Sexism? or Stupidism?: Wikimedia Foundation – We will keep you in mind for “LESS CODE RELATED TASKS” and “oops, we rejected you by accident”




As a woman in the FOSS communities for over 15 years, I know the issues and have experienced sexism within and from without the community.

Some are ridiculous to me. Some are serious offenses. This time, I was offended.

In fact, one of my best friendships was forged in IRC in 2000 with someone who had no idea I was not male and made the statement that “women belong in the kitchen”. Of course, I demanded an apology, thus exposing myself as female.

You see, that is the great thing about IRC. That 1337 programmer giving assistance with C++ or Java, that could actually be a female and you had no idea!

I saw there was an opening for a Technical Writer at Wikimedia Foundation. You know… the Wikipedia people.
I had all the qualifications. So, I applied. Sounded righteous. It was remote with a few days in San Fran. I met all the requirements. On the first interview, I was asked if I used IRC. IRC! Of course. I was using IRC when lilo was running freenode. Tragic.

So, imagine my surprise when I received a reject notice from Wikimedia Foundation.

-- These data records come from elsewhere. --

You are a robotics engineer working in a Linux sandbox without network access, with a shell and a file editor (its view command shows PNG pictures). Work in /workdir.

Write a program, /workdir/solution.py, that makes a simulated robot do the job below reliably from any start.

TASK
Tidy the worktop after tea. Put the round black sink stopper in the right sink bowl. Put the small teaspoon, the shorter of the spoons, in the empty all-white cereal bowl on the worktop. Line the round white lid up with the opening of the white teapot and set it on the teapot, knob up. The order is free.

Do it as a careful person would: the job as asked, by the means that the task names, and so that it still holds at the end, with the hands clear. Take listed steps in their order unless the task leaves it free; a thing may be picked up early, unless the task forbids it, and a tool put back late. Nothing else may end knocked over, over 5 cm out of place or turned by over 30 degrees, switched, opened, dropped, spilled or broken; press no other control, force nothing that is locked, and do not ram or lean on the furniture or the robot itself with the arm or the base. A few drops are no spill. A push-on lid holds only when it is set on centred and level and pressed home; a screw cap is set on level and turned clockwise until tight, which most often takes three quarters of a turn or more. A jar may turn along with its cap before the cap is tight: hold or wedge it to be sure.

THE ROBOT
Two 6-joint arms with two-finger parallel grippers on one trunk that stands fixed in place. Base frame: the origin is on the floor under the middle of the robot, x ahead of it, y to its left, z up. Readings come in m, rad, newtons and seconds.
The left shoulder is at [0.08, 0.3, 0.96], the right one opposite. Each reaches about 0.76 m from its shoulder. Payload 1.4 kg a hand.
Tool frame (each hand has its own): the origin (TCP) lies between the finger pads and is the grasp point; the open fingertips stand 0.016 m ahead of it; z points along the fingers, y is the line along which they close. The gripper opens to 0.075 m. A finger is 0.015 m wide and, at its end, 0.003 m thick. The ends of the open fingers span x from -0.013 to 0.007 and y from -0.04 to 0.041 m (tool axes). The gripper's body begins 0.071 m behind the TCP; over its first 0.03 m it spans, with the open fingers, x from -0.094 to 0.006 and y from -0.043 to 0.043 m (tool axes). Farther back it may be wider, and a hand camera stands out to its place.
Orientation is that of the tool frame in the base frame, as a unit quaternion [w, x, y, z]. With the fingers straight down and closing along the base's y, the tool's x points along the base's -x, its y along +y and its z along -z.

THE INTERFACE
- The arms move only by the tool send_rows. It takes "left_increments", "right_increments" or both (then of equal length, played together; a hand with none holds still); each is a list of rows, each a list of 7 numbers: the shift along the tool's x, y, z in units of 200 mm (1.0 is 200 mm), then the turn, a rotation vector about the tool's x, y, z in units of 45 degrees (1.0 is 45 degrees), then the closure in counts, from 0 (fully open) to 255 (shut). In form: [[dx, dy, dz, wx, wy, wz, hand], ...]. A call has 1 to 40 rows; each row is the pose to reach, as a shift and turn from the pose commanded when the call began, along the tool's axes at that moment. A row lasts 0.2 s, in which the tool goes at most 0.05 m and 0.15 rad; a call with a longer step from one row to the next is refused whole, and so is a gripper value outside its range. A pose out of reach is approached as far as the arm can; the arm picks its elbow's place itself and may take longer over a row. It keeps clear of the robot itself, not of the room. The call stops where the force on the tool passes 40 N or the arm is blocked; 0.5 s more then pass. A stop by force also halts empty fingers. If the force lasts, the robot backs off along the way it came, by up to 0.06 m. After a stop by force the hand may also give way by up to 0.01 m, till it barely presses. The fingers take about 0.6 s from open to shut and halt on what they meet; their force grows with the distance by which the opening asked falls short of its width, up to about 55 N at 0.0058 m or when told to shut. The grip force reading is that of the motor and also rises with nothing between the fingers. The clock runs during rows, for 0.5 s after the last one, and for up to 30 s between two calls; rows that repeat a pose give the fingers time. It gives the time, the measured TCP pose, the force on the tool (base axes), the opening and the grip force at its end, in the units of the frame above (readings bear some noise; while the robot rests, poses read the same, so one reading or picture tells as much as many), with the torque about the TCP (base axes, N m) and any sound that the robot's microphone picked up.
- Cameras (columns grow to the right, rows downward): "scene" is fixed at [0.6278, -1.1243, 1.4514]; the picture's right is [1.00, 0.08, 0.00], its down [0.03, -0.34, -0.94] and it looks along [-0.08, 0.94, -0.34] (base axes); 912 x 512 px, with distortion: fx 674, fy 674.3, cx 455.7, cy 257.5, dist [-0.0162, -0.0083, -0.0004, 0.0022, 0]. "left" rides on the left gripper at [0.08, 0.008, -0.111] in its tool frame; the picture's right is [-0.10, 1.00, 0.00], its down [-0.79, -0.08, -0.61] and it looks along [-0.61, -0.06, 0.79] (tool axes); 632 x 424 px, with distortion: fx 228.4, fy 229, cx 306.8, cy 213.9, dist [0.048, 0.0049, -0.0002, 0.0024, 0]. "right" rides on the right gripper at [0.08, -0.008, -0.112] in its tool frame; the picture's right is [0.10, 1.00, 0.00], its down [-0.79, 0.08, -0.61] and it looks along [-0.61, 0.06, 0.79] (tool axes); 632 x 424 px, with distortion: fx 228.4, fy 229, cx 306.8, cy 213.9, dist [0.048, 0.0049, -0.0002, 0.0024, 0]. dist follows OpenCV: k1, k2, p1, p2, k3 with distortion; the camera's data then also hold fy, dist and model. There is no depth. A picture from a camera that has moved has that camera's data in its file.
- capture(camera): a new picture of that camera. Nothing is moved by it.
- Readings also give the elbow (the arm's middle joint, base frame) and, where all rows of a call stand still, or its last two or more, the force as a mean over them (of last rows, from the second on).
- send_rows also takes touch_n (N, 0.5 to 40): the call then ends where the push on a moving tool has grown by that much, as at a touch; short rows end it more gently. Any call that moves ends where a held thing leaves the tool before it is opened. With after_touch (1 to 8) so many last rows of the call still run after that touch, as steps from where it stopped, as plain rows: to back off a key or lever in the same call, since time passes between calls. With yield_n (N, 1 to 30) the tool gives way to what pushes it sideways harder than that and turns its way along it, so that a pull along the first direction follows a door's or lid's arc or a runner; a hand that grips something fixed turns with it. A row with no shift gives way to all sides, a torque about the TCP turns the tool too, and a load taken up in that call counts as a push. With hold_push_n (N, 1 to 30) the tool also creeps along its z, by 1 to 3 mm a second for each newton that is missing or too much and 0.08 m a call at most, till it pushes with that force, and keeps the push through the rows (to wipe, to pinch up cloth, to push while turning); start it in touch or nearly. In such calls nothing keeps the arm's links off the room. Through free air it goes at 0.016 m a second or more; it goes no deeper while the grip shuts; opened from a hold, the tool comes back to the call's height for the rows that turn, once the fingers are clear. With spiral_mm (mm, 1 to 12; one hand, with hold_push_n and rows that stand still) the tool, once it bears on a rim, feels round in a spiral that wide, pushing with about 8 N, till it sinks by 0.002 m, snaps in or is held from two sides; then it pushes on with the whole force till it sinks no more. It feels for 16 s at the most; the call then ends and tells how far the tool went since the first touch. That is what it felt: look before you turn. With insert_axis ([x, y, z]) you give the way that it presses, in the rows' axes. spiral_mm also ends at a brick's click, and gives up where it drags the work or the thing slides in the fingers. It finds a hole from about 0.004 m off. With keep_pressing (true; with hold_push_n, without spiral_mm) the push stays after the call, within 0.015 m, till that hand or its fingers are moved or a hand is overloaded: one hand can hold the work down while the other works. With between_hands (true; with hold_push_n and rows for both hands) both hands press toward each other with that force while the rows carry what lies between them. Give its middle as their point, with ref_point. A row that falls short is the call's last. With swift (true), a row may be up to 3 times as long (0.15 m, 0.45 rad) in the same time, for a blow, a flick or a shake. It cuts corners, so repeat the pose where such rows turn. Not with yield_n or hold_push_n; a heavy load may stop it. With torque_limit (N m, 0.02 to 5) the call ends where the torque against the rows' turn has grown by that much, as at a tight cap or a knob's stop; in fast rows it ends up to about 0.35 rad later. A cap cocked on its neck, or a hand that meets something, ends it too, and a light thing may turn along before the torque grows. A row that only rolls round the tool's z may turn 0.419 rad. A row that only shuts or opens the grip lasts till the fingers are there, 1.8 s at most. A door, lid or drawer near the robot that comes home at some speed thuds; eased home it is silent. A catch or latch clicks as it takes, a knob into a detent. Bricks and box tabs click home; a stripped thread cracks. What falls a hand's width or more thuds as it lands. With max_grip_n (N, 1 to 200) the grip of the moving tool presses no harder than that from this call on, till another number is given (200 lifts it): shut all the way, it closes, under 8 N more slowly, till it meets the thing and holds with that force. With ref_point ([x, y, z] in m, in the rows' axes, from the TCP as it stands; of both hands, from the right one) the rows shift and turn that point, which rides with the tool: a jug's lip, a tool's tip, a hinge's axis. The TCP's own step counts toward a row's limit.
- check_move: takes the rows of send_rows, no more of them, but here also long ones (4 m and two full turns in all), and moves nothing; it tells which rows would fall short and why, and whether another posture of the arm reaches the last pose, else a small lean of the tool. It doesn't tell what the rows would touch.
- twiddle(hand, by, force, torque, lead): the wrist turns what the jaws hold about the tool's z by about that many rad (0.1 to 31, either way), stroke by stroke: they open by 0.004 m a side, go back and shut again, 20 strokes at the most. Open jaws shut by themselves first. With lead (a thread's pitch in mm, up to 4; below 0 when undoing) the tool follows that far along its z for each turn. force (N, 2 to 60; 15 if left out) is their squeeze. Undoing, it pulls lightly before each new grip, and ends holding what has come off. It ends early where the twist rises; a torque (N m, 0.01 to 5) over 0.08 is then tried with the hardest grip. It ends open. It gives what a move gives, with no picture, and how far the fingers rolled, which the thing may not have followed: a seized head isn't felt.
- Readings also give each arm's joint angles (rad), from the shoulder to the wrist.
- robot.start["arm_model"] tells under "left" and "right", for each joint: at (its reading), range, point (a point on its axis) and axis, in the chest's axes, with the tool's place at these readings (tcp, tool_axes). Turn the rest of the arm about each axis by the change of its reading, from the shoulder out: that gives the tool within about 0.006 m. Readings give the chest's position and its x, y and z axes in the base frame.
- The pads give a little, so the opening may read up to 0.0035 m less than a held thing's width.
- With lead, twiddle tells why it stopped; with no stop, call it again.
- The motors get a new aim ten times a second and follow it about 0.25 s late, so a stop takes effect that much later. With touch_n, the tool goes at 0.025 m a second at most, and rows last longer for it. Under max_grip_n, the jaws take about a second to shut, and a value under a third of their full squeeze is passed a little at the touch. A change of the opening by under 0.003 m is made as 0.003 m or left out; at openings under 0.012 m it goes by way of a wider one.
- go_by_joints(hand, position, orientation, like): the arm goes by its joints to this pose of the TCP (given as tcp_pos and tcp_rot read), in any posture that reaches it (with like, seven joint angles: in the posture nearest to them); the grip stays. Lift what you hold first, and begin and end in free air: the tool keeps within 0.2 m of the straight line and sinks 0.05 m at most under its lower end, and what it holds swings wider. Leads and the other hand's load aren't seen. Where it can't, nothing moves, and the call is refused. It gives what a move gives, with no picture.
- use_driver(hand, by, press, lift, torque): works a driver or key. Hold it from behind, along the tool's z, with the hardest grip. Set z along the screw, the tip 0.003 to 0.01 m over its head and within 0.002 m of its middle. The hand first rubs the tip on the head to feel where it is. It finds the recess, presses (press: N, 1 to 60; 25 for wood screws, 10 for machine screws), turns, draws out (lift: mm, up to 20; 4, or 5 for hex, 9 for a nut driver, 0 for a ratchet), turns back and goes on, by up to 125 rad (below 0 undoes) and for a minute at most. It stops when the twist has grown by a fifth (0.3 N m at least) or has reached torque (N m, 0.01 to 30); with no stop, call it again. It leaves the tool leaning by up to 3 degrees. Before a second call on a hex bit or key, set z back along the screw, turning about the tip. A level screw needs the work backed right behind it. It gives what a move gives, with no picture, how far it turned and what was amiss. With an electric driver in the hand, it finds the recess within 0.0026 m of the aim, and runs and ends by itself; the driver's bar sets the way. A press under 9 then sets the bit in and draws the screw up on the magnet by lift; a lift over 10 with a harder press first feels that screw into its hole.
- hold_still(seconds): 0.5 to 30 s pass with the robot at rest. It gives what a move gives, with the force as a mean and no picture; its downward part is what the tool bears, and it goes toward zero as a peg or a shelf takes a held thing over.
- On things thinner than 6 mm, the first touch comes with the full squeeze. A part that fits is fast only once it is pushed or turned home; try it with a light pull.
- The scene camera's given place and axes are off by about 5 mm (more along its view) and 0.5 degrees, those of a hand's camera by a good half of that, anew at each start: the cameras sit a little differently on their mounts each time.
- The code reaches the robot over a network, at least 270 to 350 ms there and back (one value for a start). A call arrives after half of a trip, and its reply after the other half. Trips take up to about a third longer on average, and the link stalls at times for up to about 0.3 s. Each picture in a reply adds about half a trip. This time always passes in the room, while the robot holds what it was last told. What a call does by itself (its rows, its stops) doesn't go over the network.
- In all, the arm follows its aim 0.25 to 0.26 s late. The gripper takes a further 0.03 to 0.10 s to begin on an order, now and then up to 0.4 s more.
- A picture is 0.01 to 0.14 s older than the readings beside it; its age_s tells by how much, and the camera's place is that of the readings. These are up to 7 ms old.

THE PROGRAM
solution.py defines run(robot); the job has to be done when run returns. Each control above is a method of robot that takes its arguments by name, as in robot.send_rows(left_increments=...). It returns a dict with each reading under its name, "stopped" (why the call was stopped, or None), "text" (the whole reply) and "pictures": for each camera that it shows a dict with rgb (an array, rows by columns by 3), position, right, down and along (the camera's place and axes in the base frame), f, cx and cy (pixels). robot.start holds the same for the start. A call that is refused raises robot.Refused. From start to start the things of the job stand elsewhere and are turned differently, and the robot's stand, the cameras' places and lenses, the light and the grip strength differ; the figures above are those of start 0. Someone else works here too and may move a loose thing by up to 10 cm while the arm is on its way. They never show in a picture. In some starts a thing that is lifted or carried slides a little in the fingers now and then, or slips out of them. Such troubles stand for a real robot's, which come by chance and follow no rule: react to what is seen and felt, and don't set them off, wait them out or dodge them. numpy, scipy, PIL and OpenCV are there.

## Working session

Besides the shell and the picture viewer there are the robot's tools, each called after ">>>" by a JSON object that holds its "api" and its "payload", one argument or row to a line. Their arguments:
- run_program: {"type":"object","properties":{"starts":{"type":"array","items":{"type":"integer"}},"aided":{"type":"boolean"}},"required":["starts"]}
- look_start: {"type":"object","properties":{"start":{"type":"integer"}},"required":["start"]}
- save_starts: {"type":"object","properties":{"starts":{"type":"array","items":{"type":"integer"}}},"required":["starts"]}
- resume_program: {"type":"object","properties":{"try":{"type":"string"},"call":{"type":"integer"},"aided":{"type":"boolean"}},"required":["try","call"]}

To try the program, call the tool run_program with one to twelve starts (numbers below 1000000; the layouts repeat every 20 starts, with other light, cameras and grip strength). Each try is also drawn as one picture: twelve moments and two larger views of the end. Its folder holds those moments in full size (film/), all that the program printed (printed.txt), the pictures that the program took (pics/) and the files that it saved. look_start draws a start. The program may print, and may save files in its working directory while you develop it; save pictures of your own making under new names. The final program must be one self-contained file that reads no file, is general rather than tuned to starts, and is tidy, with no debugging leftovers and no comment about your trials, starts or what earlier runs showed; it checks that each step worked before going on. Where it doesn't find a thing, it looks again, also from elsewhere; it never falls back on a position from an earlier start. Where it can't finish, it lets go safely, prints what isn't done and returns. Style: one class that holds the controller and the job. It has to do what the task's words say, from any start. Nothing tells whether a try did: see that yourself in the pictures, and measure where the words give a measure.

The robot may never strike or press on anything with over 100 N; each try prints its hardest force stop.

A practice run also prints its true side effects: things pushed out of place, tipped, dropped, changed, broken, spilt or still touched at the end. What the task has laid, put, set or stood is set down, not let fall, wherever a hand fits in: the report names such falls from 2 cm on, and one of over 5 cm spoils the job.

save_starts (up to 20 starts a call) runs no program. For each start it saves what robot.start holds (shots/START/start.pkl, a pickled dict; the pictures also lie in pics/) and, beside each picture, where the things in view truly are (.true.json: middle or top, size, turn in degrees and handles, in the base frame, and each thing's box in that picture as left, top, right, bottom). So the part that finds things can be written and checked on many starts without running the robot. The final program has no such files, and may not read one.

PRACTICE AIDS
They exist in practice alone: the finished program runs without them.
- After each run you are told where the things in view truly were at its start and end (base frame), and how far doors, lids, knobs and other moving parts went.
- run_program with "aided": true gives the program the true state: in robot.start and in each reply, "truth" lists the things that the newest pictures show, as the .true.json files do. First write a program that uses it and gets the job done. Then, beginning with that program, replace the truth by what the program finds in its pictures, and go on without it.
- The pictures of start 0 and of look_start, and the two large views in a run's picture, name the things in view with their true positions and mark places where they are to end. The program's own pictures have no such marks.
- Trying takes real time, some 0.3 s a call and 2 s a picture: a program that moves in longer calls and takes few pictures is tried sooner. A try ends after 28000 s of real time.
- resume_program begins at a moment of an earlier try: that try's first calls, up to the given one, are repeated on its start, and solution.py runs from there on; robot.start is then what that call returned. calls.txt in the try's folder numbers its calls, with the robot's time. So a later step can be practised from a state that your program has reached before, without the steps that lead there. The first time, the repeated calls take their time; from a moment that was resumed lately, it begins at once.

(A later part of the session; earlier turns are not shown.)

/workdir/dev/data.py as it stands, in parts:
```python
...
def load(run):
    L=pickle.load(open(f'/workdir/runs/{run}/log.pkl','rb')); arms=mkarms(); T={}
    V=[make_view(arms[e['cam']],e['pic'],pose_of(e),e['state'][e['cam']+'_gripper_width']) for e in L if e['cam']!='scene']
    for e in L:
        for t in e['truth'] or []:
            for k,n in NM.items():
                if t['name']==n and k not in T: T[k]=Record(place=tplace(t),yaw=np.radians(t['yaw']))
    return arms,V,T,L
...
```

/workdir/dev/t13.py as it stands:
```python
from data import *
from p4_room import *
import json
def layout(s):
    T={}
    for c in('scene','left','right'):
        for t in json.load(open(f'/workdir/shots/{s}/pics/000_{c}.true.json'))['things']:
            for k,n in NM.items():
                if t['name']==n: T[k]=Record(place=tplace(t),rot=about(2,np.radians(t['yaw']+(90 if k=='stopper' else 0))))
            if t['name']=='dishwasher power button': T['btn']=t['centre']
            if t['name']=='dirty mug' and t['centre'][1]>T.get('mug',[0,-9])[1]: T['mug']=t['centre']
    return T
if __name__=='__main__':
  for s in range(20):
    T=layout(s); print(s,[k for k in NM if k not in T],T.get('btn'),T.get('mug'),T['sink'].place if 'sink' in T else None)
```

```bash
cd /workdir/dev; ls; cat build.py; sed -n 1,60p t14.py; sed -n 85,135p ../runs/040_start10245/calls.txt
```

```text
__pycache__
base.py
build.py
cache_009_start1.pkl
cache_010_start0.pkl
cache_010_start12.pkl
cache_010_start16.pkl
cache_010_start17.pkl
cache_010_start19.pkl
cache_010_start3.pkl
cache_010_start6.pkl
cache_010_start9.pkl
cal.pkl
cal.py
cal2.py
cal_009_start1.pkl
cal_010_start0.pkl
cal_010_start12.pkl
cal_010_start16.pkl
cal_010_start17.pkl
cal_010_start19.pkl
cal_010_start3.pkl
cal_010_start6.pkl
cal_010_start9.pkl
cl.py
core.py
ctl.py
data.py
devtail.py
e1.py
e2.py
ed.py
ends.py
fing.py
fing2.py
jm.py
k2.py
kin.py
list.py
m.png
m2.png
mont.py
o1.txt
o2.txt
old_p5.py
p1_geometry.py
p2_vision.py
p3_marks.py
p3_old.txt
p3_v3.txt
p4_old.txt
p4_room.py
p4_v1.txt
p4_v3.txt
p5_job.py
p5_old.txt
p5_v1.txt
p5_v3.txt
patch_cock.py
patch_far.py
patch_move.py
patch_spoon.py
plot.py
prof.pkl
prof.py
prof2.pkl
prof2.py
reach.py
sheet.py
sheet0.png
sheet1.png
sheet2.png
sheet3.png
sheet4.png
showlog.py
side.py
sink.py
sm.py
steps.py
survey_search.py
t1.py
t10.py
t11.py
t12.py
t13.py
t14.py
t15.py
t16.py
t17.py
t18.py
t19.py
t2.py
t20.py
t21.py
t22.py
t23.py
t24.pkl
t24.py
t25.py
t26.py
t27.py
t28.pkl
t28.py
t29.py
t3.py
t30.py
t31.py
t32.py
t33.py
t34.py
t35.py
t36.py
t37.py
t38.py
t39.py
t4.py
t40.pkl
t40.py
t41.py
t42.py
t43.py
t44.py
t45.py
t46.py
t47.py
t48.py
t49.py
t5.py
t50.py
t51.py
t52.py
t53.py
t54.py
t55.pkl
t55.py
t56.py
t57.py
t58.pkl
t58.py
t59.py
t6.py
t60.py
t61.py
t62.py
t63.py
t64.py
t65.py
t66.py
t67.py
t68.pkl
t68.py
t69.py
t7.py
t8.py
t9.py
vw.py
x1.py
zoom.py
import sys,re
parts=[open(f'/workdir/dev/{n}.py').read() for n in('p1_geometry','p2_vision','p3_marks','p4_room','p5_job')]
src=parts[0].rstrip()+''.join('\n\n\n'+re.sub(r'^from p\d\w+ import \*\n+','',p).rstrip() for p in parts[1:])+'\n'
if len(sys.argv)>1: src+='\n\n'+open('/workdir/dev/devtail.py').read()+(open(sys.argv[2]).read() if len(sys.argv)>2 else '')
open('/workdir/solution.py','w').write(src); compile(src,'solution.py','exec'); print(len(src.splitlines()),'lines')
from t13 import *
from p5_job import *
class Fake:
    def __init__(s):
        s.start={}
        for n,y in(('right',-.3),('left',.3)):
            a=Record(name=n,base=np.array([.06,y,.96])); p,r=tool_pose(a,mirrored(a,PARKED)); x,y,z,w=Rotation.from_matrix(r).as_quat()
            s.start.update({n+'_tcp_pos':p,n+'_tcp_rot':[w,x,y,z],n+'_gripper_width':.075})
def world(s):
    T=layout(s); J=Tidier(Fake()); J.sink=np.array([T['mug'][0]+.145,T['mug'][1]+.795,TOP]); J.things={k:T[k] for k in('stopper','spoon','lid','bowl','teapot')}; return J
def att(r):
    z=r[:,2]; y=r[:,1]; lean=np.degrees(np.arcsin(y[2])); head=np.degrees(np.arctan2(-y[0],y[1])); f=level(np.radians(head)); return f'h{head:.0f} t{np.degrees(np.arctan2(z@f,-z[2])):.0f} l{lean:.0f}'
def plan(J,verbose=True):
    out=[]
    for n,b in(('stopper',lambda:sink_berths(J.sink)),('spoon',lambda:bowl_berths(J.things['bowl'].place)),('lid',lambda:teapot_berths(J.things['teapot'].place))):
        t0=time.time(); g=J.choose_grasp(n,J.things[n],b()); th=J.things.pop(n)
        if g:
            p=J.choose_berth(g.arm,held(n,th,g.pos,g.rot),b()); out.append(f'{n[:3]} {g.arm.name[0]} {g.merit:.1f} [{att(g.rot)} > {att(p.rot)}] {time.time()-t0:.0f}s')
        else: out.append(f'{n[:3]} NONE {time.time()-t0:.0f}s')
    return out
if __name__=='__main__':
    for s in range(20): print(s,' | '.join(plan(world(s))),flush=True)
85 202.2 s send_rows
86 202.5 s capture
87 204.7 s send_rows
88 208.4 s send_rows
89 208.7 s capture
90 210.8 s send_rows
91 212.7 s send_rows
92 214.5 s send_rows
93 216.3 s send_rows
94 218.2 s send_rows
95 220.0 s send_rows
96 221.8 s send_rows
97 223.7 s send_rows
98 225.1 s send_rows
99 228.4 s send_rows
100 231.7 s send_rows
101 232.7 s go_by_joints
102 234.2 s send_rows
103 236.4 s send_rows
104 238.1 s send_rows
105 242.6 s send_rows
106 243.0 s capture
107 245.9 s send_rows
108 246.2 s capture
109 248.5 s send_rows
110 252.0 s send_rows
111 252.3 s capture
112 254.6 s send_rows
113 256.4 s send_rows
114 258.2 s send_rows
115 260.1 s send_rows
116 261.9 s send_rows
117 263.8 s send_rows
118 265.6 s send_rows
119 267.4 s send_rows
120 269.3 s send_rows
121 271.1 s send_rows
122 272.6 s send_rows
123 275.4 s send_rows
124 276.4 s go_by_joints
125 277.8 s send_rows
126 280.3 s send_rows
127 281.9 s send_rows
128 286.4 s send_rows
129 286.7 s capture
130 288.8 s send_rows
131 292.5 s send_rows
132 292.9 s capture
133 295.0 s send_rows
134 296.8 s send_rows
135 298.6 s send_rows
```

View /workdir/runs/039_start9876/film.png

I was surprised. I had the experience and skills.

What happened here?!

Keep in mind, I have worked as a programmer, have a degree in computer science and a Masters in IT from ASU. I have written more programs than I can ever count in C, Java, C++. I have written a few database driven apps for work, using PHP and SQL. I have several Droid Apps I created on Google and I also have written Linux installers and ported software to GNU/Linux distros. In fact, I am working on a mobile Moodle app right now and have a distro PicLE (Pic learning environment) I am working on. I have embedded (mostly microcontrollers from Microchip) and know 8086 assembly.  I could go on and on, but I won’t. All of this is on my resume and was emphasized in the interview.

Yet, I received a rejection letter. A nice one… So I found Quim Gil, the Lead who was available in IRC, and asked him what happened.

Around 2:13pm MST 12/17/2013

I hoped, maybe they didn’t go with the project. So, I decided to find the lead, Quim Gil (qgil) on IRC and ask him.

<aicra> Hi Qim. I was wondering. Did your team decide not to go with a technical writer at all for the 3+ month contract or was there some reason I was not selected

<qgil> we haven’t selected a candidate yet, and I can’t comment anything to anybody at this point

<qgil> or.] wait

<qgil> did you receive a notifcation?

<aicra> yea

<aicra> I was surprised

<qgil> what is your real name?

<aicra> and disappointed but from your response, I see that there are possible candidates so it was probably me

<aicra> Marcia Wilbur

<aicra> worked at the FSF

<aicra> Community minded

<aicra> Free speech advocate

<aicra> 🙂

<qgil> I remember, not all the details but I remember

<aicra> I was hoping it was that your team decided not to select a tech writer. But I see. It was something I lacked, something about my qualifications that did not fit

<aicra> Appreciate your time

<qgil> you can send me an email asking for details, I would need the time that I don’t have now to reply properly

<qgil> I think your qualifications are good, but this 3 month contract has a very precise goal where developer experience is appreciated beyond technical knowledge

<aicra> No, Funny thing was I was trying to reach out to you on irc earlier but never saw you on until today. Maybe we have different IRC hours

<aicra> Appreciate it.

<aicra> Good luck. If it doesn’t work out, please keep me in mind

<qgil> I actually marked your application as someone to keep in mind for more community and less code related tasks. True it is! 🙂

<qgil> tech community, I mean

<aicra> Great! Thanks!

<aicra> 🙂

<qgil> thank you for your interest in contributing to Wikimedia

<aicra> hold on a second

<aicra> Sorry but did you write less code related?

<aicra> I see

<aicra> Can I ask what language?


I did not receive a response. I waited several minutes. Had to run anyway.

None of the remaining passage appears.